AFAICS the redhat scripts send a term, wait 10 secs then send a kill to the mysql processes ending with the parent process.

From what you guys are saying this is not the right way to stop mysql? If it isn't then someone should probably mention it to Redhat :)


Rehan


-----Original Message-----
From: Mike Buland [mailto:mike@geekgene.com]
Sent: 13 January 2008 19:01
To: supervision@list.skarnet.org
Subject: Re: using runit as init


Hey, a complicated program they made is better than one I have to manage.

If you do read the docs, they don't handle signals in mysqld, like I say,
mysqlmanager does.  They don't defend it, but they do explain that the only
way to safely shutdown mysql is to send it a command via the named socket. 
Since this can't be done easily from the commandline without a password,
unless you configrue mysql to accept the command from root without a
password, then this seems like a pretty decent solution, since this program
basically supervises it's child mysql processes and sends them a safe
shutdown signal when the mysqlmanager program receives a term signal.

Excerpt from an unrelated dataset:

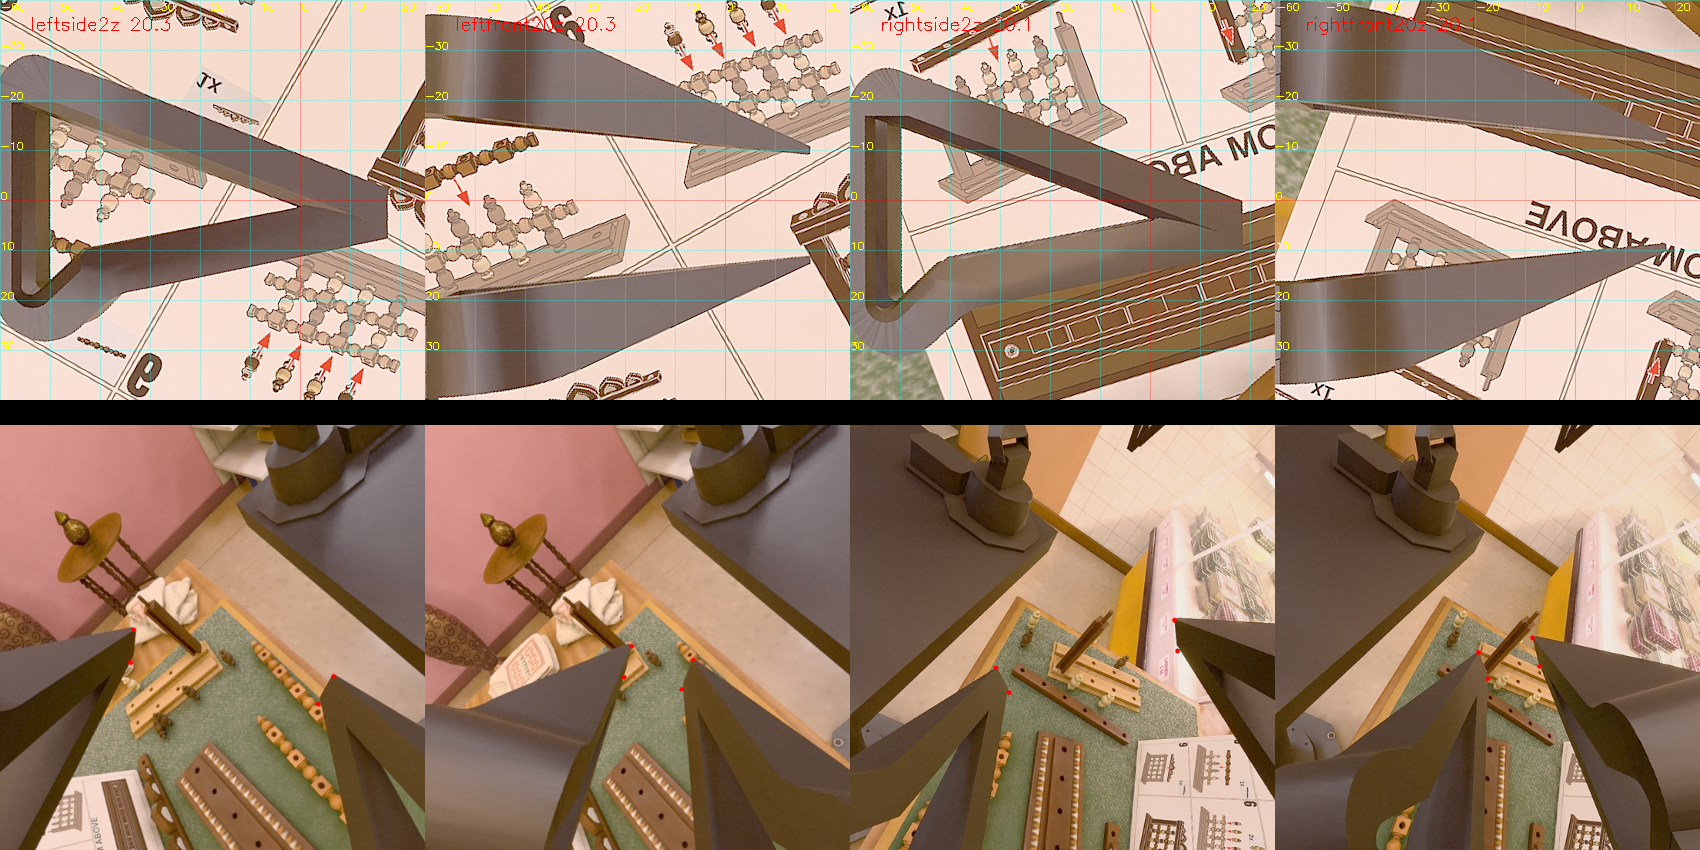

All the scripts I've read from debian and redhat just send a kill...although
this seems alright most of the time (and they are official scripts), that
doesn't gurantee that data is flushed to disk, if mysql is in the middle of a
large operation, that data is gone.  This solution does solve that problem,
and keep runit from waiting for mysql to TERM.

--Mike

On Sunday 13 January 2008 11:39:56 am Charlie Brady wrote:
> On Sun, 13 Jan 2008, Mike Buland wrote:
> > On Sunday 13 January 2008 08:36:31 am Charlie Brady wrote:
> >> On Sat, 12 Jan 2008, Vincent Danen wrote:
> >>> mysqld is no more complex than anything else.
> >>
> >> Have they fixed it then, so that the master process kills children
> >> before dying?
> >
> > Yes, read the (very lame) docs on mysqlmanager.  It also now responds to
> > other signals (such as term) so it plays nicely with runit :)
>
> This might actually mean "no". They haven't fixed the signal
> handling in mysqld, but have instead introduced a new complicated program
> to try to work around the issues.
>
> > mysqlmanager was introduced sometime in mysql 5, not sure when.
>
> Introduced in 5.0.3. Not used by default since 5.0.4.